Noch interessanter an Sibylle Bergs Satz (wie gesagt, aus ihrem in der zweiten Wochenhälfte erscheinenden neuen Roman „GRM“) ist die Beobachtung, wie langsam draußen alles geht und wie man sich dabei ständig und bei diverser Witterung durch die Gegend schleppen muss. Selbst bei schlapper Internetverbindung geht es draußen langsamer, und für viele, einige, ein paar Dinge reicht der Rechner ohne Netz.
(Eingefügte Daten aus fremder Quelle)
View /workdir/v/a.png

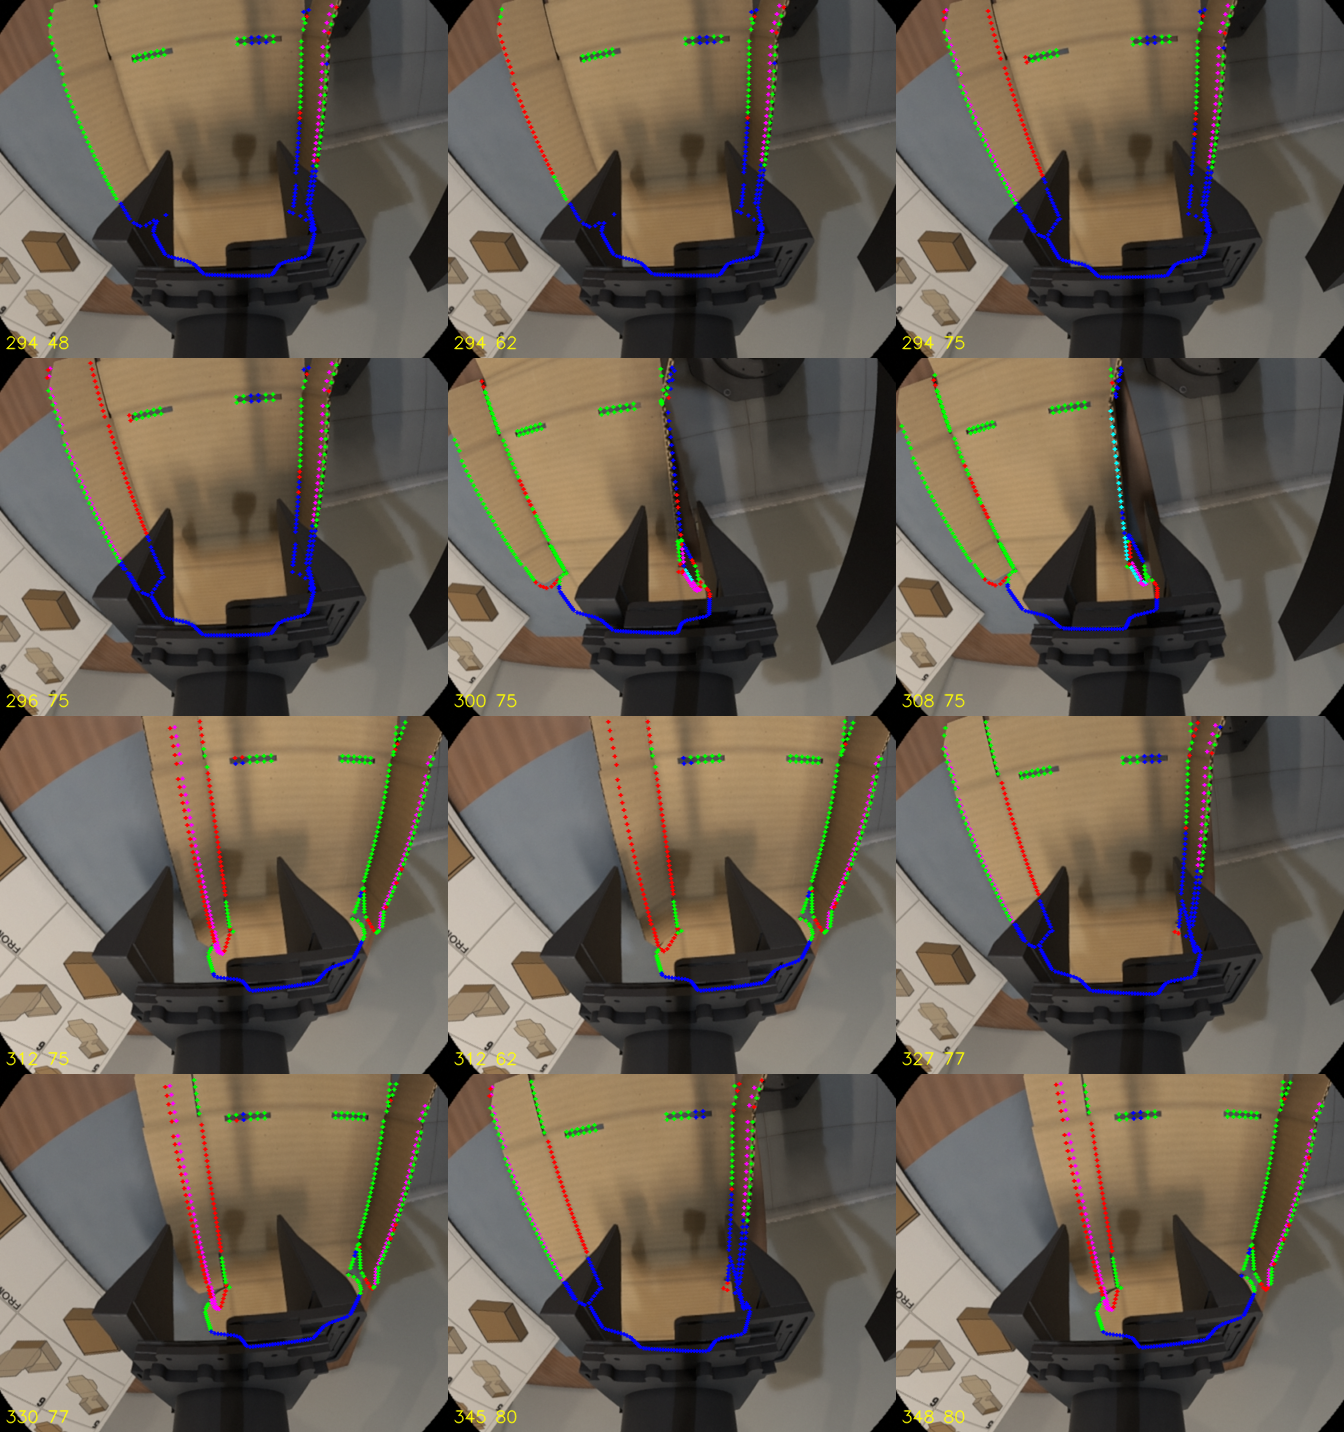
Man kann an der Heizung sitzen und trotzdem feststellen, wie das Wetter ist, falls man nachher draußen noch etwas zu tun hat. Dass muss aber etwas verdammt Wichtiges sein. Man kann Ein-Personen-Kartenspiele spielen, die man draußen alleine deshalb nicht spielen könnte, weil schon das Hinlegen der Karten eine Herausforderung wäre (und: welcher Karten?). Man kann ständig alles neu schreiben. Oder etwas entfernen, und dann passt es genau. So dass man gleich weiterlesen kann. Das erwähnte Buch, einen roten Ziegelstein, an der Heizung, jetzt ganz ohne Computer.